On another note, my computer has been doing crazy stuff and I finally determined I'd been malware afflicted.  Even my e-mail address was hijacked for zombie bots.  I apologize to anyone who got zombie fake e-mails from my address.  I have been working to resolve the issues.  I now have malwarebytes on my side also.

There is a sad story in the news of an 11 year old girl selling mistletoe in Portland who was told she could not do so without a business permit.  This rule goes for everyone, not just her.
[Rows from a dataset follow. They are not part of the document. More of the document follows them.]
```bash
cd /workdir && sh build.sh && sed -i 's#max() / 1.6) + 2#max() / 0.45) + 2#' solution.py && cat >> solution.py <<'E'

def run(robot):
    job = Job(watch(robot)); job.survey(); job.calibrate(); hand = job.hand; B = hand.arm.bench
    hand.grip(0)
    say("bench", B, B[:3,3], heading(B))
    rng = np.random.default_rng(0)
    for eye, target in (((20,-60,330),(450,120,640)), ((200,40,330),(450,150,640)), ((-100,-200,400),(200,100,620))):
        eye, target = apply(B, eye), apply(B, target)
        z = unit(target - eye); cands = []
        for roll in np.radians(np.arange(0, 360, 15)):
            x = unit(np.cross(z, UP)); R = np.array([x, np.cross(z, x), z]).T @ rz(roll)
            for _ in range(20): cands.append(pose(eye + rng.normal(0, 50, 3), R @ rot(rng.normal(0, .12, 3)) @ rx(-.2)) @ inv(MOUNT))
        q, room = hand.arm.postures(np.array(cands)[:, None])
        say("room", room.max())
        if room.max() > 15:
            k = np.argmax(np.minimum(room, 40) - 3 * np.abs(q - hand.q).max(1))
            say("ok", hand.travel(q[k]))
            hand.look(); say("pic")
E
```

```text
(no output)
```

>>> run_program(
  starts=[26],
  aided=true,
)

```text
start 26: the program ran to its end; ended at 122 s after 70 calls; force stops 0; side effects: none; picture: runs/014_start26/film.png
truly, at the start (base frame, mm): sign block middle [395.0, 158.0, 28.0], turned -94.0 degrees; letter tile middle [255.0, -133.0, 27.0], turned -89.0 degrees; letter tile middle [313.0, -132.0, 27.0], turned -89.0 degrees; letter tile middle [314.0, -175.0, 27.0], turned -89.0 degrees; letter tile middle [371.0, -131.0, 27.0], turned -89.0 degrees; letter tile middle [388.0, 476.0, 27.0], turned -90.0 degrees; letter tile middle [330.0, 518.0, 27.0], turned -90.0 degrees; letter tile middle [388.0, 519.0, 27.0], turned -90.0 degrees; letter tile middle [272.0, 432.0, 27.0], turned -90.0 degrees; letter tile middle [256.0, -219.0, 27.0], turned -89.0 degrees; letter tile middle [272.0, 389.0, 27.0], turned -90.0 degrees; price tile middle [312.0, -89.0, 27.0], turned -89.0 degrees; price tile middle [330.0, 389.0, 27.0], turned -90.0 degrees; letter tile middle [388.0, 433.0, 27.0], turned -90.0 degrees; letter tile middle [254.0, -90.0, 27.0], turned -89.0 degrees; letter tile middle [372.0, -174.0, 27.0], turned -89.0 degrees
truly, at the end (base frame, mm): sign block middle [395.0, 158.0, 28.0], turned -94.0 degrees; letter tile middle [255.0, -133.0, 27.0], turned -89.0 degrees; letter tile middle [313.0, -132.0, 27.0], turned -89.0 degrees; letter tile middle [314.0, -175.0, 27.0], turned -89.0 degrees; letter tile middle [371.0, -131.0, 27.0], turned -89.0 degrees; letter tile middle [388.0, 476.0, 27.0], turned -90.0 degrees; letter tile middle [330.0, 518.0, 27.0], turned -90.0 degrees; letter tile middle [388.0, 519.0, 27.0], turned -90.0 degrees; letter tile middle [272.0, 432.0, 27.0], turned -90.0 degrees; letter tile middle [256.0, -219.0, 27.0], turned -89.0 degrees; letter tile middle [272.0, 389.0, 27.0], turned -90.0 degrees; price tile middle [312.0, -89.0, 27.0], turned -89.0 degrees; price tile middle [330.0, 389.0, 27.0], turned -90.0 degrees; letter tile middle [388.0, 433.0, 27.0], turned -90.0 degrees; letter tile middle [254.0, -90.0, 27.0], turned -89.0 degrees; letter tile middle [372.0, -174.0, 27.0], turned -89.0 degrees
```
But she has a media savvy wealthy conservative type father, who immediately exploited this episode and turned his daughter into a victim of the liberal agenda and the episode into a rampage against the "wimpy lazy poor".  He got his daughter on all sorts of media outlets for interviews immediately and that night registered a domain in her name, set up for donations and to sell mistletoe, which comes from her uncle's farm.  So how many poor people have uncles with farms?  How many poor people have fathers who can purchase domain names and a website that takes payments overnight?  Or with the connections to get his daughter turned into a conservative anti poor, anti social programs media mogul overnight, the ultimate victim, who now not only gets donations, for being a victim of rules that everyone else must abide by, but is selling product to people who believe in their politics, not the product.


If this is success in America, god help us.  Kid, if you don't like the rules, in this case the business permit requirement, change the rules.   You're not a special victim.  Those rules apply to everybody.  You're a special victim because your dad knew how to make you into a mega victim.  You'll be rich as a result, in money, but most victims of real injustice don't get anything. 



However, I smell a rat, something not quite right with the story.  Her dad is a venture capitalist, a businessman.  He had to know she'd need a permit to sell there.  The speed the website went up and the media got into it makes me think it was preordained, a plan of action.  Teaches a kid  how to manipulate people and the media, with politics, and turn it into a fortune.